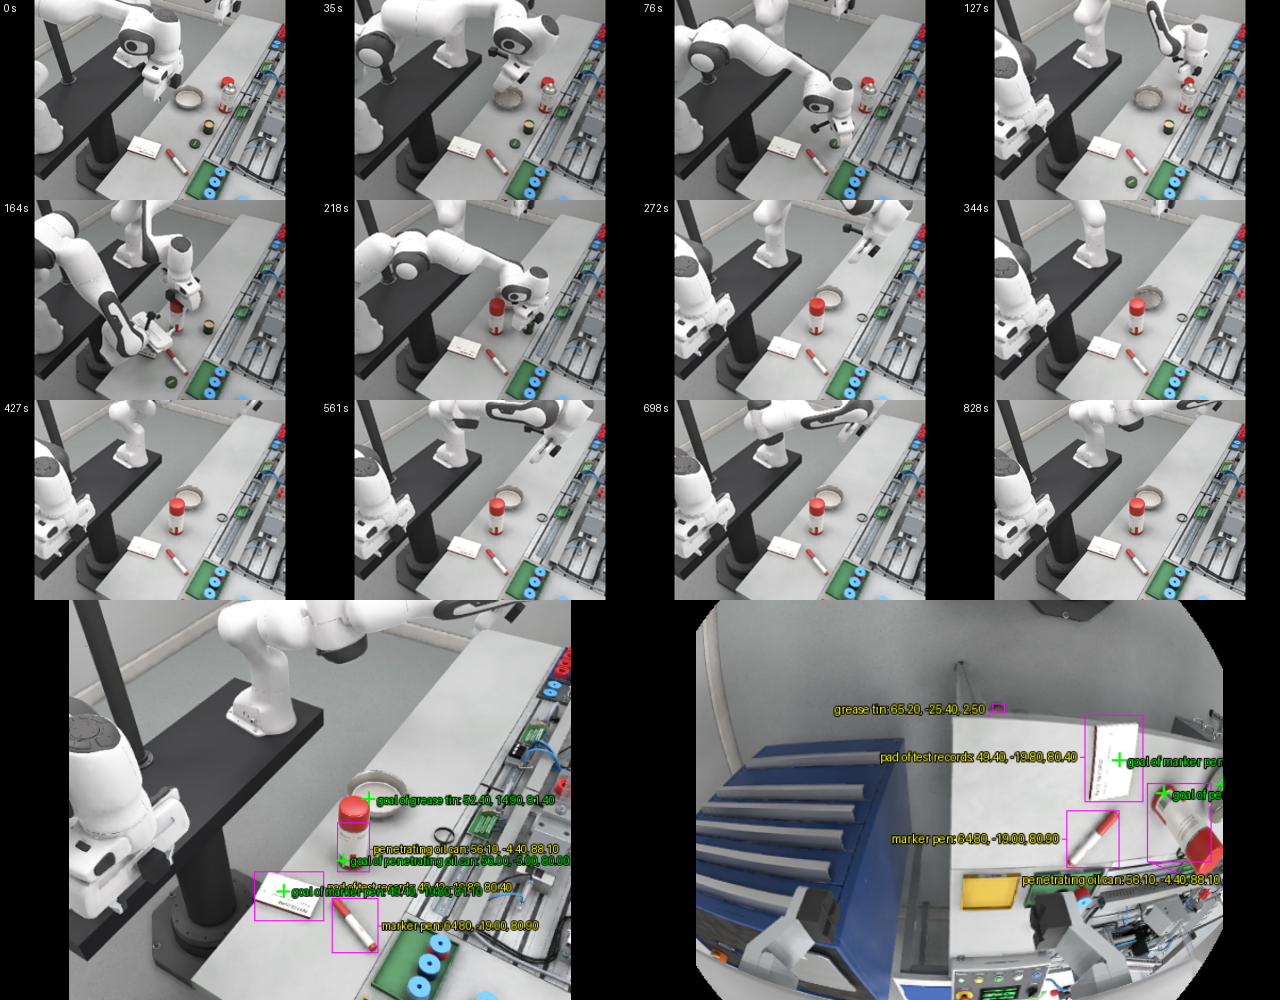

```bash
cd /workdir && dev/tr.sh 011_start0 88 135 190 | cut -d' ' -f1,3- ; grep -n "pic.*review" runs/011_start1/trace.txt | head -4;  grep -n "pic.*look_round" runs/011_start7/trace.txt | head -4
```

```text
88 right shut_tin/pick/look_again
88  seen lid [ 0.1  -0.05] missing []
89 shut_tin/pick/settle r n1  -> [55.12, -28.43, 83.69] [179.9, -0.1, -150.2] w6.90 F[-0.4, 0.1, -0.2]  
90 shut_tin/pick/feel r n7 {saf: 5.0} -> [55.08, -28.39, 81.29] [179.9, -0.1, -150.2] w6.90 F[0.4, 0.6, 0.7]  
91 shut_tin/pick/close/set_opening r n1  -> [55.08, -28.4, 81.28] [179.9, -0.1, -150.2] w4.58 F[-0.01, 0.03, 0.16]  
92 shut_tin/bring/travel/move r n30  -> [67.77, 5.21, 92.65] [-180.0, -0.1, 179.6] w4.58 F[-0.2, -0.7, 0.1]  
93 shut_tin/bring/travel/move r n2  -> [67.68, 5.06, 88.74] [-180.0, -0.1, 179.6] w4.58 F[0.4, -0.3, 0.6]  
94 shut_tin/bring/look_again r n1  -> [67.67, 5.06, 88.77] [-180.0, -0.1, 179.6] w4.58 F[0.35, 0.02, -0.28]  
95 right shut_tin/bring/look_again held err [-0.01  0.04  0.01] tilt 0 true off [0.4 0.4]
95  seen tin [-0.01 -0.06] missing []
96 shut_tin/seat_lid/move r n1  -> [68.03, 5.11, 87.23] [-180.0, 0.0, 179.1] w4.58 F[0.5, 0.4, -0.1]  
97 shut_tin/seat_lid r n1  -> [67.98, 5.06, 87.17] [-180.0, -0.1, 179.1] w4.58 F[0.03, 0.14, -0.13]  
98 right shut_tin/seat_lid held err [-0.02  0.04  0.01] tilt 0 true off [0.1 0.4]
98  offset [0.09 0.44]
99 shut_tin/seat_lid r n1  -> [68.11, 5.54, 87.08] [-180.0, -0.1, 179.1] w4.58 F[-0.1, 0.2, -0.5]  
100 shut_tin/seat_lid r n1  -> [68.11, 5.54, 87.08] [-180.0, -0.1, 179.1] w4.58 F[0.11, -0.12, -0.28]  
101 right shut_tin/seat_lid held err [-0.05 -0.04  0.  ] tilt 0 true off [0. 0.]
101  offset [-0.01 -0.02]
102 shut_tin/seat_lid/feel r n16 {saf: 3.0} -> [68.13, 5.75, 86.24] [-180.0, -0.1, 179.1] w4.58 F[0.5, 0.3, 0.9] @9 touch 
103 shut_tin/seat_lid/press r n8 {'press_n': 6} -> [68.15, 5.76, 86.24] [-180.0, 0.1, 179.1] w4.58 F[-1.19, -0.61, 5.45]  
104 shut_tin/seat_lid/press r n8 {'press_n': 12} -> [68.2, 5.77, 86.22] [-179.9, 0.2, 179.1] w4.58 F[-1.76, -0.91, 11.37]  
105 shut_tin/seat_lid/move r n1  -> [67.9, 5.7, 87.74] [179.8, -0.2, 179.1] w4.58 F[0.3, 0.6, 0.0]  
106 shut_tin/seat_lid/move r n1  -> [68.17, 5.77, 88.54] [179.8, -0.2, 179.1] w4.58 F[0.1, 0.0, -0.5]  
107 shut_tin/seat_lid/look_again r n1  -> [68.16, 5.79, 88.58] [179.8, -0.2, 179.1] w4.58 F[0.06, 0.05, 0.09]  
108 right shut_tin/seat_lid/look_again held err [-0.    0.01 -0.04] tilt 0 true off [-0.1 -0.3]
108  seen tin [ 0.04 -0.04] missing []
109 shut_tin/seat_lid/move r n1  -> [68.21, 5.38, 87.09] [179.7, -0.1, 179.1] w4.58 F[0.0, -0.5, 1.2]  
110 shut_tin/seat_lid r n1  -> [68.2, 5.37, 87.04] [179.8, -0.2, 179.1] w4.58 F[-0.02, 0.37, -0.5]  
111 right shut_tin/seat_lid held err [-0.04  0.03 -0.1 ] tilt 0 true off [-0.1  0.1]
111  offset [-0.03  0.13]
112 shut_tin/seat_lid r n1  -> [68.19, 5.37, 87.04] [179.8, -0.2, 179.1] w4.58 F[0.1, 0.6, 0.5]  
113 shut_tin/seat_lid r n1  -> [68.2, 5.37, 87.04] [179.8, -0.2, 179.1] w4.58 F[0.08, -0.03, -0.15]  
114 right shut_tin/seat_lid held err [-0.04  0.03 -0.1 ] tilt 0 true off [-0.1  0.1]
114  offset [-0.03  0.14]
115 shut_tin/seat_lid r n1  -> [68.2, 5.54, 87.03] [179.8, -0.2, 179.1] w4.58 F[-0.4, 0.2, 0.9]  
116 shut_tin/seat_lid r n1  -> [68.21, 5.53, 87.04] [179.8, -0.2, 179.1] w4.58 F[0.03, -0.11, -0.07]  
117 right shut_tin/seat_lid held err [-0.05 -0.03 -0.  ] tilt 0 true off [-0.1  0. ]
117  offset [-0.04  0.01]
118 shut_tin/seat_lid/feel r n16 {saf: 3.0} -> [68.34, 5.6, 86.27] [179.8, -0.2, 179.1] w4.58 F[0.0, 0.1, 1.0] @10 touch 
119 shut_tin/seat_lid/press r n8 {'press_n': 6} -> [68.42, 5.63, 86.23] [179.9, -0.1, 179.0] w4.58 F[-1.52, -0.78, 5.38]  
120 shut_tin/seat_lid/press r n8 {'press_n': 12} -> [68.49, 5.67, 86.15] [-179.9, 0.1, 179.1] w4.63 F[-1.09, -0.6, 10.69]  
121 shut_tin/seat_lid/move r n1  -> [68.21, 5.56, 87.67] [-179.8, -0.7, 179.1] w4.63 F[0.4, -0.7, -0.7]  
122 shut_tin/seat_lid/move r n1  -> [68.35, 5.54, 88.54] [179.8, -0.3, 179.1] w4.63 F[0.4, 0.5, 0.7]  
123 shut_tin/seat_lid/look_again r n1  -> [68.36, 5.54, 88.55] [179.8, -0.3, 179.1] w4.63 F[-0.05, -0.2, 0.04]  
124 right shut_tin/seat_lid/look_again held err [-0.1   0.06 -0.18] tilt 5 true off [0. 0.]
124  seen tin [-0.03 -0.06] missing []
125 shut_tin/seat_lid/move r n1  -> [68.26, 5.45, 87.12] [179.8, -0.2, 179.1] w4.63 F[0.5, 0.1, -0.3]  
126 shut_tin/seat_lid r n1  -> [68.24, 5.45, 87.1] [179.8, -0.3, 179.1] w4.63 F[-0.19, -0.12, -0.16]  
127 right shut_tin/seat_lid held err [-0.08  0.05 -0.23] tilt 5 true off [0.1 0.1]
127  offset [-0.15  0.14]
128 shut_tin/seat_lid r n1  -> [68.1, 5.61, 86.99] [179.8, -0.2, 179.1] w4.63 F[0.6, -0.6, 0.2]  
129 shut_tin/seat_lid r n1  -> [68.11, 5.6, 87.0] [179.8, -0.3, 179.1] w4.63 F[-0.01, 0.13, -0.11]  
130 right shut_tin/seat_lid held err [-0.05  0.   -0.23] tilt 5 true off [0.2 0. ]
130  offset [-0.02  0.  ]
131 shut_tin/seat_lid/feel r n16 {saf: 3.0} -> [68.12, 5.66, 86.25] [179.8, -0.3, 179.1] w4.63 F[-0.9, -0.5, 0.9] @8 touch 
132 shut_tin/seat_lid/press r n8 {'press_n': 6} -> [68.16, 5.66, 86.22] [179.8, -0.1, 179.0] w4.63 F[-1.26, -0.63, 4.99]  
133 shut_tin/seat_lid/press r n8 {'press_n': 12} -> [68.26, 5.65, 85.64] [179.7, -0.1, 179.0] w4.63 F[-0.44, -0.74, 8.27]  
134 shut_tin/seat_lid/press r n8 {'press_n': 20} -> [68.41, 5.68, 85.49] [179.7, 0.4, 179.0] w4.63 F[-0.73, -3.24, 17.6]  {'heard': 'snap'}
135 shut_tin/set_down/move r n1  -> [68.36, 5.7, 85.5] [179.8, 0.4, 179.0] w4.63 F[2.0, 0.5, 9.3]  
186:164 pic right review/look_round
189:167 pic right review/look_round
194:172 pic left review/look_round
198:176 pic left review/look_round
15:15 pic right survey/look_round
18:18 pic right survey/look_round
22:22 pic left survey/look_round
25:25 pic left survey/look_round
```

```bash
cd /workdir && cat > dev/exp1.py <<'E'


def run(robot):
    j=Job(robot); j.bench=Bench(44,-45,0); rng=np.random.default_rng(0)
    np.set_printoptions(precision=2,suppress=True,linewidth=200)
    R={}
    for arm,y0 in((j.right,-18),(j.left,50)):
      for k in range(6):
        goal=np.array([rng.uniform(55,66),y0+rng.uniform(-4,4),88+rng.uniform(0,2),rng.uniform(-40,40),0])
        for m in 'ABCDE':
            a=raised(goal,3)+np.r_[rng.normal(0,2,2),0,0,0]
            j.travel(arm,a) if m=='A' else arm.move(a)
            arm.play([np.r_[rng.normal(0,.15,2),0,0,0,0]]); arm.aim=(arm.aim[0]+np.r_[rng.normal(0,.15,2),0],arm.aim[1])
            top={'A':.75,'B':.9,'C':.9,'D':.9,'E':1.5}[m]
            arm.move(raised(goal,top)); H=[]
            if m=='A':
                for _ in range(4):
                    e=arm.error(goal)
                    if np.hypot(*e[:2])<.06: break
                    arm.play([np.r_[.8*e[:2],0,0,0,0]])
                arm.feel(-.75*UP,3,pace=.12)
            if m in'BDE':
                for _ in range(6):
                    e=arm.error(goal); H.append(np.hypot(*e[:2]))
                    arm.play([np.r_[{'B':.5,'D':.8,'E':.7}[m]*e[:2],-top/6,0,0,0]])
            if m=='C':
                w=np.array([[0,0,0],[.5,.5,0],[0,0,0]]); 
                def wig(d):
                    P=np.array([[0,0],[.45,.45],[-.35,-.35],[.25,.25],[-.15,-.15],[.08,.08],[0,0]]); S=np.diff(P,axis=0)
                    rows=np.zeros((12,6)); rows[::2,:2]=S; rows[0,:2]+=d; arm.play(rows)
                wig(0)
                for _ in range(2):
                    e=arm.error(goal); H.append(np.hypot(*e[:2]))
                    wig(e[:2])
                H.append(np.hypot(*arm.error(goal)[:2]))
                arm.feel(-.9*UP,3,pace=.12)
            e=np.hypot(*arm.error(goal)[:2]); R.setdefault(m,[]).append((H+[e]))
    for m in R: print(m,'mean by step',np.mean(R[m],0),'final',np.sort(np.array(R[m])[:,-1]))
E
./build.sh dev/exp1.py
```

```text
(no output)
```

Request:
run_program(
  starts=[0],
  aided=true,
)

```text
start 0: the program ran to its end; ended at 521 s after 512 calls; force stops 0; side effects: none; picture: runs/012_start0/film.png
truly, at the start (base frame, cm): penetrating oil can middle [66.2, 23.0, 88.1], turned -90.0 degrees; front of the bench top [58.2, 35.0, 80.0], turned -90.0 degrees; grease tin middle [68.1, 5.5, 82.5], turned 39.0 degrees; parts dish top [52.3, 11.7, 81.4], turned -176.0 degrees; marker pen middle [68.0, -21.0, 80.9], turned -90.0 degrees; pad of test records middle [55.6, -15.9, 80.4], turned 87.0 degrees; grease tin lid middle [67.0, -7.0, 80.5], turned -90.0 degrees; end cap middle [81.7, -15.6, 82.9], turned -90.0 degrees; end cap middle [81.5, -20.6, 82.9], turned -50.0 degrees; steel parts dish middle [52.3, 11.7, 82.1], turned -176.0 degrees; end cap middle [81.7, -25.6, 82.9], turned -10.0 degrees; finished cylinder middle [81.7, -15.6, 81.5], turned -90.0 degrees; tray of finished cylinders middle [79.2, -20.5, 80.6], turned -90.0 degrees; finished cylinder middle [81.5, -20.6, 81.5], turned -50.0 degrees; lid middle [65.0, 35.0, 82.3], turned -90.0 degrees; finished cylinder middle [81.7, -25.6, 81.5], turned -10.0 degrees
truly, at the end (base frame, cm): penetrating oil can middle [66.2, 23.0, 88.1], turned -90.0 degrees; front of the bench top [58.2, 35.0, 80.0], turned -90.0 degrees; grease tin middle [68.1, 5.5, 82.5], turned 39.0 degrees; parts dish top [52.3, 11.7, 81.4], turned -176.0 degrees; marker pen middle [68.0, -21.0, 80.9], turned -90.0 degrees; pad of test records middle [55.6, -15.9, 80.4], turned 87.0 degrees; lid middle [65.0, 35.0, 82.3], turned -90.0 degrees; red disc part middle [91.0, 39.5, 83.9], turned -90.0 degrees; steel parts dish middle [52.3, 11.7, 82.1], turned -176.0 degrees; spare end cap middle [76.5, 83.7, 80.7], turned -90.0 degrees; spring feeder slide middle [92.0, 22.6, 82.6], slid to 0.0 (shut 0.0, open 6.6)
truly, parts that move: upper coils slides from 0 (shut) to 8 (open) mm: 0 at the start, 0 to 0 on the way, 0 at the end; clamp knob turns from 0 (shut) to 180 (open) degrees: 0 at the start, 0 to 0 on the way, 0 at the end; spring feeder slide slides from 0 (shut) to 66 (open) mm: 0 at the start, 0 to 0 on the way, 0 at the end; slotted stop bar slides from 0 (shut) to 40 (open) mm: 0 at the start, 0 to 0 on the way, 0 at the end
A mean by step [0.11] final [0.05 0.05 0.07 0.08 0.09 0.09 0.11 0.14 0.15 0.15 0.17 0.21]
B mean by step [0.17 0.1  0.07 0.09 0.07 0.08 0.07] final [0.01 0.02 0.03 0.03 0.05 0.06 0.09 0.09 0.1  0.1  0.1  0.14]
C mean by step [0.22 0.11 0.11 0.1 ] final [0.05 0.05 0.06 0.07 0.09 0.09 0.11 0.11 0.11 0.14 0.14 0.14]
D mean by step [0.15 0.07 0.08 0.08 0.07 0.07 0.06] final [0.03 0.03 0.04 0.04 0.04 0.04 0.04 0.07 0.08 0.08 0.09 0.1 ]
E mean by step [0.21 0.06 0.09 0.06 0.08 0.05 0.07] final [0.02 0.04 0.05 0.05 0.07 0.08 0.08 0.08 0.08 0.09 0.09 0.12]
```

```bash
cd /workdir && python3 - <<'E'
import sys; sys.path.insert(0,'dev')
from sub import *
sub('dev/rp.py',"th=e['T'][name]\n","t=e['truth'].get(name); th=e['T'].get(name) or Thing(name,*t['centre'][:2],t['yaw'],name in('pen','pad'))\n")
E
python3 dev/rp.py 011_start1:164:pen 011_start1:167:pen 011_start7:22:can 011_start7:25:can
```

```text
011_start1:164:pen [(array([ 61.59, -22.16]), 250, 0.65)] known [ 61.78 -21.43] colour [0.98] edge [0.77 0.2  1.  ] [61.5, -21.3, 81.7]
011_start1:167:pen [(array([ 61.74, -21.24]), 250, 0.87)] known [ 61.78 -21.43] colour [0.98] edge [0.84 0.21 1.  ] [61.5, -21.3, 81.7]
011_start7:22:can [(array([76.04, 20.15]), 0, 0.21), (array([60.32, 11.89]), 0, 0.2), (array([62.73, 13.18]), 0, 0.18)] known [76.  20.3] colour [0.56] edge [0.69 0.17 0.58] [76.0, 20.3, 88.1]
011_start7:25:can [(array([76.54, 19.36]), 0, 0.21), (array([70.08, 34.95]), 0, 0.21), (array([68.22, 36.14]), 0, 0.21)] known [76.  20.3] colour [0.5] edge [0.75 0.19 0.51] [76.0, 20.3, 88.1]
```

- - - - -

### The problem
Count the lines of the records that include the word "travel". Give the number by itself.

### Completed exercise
3